Nova Scotians will have a new premier by spring, says political analyst

Nova Scotians will have a new premier by spring, says political analyst

A political analyst says he anticipates Nova Scotia will have a new premier by early spring.

Chris Lydon, the regional senior vice-president at m5 Public Affairs in Halifax, said he believes the party will take a couple of months to learn how to organize an election during the COVID-19 pandemic and then a few more months to give Liberal leadership candidates time to campaign.

"Don't forget, this is an internal party popularity contest and the winner becomes premier, not just leader, so it'll be enticing, I think, for a number of candidates," he told CBC's Mainstreet.

Premier Stephen McNeil announced Thursday that he will be stepping down after 17 years in public office, the last seven of which have been as premier. He said he will continue to act as premier and Liberal Party leader until the party chooses a replacement. He said he expects a leadership campaign to take months.

Nova Scotia does not have fixed election dates but is due for an election by 2022.

McNeil, who represented Annapolis in the legislature, said he made the decision to resign prior to the pandemic, but reconsidered when the coronavirus arrived in Nova Scotia in March.

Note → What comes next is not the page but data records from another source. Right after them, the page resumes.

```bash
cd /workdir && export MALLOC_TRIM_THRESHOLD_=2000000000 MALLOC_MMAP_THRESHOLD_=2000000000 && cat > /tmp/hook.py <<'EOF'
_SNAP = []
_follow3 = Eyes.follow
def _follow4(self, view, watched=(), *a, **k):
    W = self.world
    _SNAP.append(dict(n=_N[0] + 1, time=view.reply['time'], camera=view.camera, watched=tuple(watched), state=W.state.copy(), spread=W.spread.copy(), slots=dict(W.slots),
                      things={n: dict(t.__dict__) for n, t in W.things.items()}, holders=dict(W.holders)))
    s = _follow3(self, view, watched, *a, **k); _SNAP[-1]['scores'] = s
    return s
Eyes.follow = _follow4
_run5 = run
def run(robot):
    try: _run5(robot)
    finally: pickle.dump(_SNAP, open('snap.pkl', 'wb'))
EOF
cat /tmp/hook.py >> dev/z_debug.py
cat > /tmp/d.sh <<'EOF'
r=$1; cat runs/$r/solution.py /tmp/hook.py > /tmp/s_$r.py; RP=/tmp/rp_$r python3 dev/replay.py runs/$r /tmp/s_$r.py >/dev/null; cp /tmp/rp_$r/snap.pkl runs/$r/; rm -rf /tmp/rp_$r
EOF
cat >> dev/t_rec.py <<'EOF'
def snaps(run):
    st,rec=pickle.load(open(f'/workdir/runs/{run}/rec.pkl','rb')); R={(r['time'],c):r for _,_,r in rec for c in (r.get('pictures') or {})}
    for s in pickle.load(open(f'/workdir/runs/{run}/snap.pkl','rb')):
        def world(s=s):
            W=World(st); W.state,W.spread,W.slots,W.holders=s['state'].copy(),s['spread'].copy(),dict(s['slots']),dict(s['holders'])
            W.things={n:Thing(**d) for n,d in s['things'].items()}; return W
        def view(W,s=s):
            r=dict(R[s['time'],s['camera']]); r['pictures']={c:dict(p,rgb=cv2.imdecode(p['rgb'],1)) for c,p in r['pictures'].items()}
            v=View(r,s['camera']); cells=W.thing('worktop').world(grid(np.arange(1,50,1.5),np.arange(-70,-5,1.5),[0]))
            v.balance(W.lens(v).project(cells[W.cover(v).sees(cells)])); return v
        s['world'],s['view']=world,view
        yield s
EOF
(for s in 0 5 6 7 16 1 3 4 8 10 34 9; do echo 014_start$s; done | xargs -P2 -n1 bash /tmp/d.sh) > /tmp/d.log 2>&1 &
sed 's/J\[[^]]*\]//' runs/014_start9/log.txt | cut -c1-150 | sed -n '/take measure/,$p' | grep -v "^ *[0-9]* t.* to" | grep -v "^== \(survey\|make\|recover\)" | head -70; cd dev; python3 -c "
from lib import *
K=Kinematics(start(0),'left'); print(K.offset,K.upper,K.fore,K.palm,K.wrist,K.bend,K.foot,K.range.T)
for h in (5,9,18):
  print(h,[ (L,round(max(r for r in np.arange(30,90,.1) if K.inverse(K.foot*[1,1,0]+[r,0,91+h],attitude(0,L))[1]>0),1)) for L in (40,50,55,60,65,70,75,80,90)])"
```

Barbara Emodi, a former communications professor at Mount Saint Vincent University in Halifax, said McNeil stepped down at exactly the right time.

"He really has been the captain of this little ship through the pandemic [and] is being very much lauded across the country for the job he's done," Emodi told Mainstreet. "And to to go out at the height of your popularity has got to feel good."

McNeil's legacy

During the announcement, McNeil reflected on key moments of his career, mentioning the recent presumed consent organ donation bill and the Nova Scotia Home for Colored Children inquiry. McNeil also issued a formal apology in 2014 to the former residents who were abused at the Dartmouth, N.S., orphanage.

"He's the premier that addressed the Home for Colored Children when other premiers wouldn't," said Michelle Coffin, a former political science professor at Dalhousie University and Saint Mary's University who worked with McNeil before he became premier.

"He's the premier that committed to and followed through on Boat Harbour when no other premier did. And he's the premier that worked harder than any other to build, not maintain, but to build stronger relationships with the province's Indigenous leadership," she told Mainstreet.

"And for that, I think Liberals will look back and will think that he provided a great legacy for Liberals over this 17-year period."

She said she was surprised McNeil didn't discuss his balanced budgets.

"He's very committed to his economic vision of the future and while some might not agree with those decisions, he had the fortitude that other premiers have not had to follow through on many of those difficult decisions," Coffin said.

But Lydon said McNeil was likely speaking from the heart during his announcement.

"His legacy will show him to have been a financial steward ... and that's what history will write," he said. "But these more emotionally substantive public policy initiatives that he was able to champion and get across the line, today are what's going to be most important to him."

CBC
CBC

But Coffin said he wasn't able to do it all. She said he often didn't take advantage of the surpluses the province had under his watch.

"When he became Liberal leader in 2007, the most important issue to him was poverty ... I'm surprised that when he became premier, there was not more attention given to alleviating poverty in the province," she said.

According to a 2019 report, one in four mainland children and one in three Cape Breton children live in poverty. The national child poverty average is one in five.

"I did not think that's where we would be today after seven years of his leadership," Coffin said.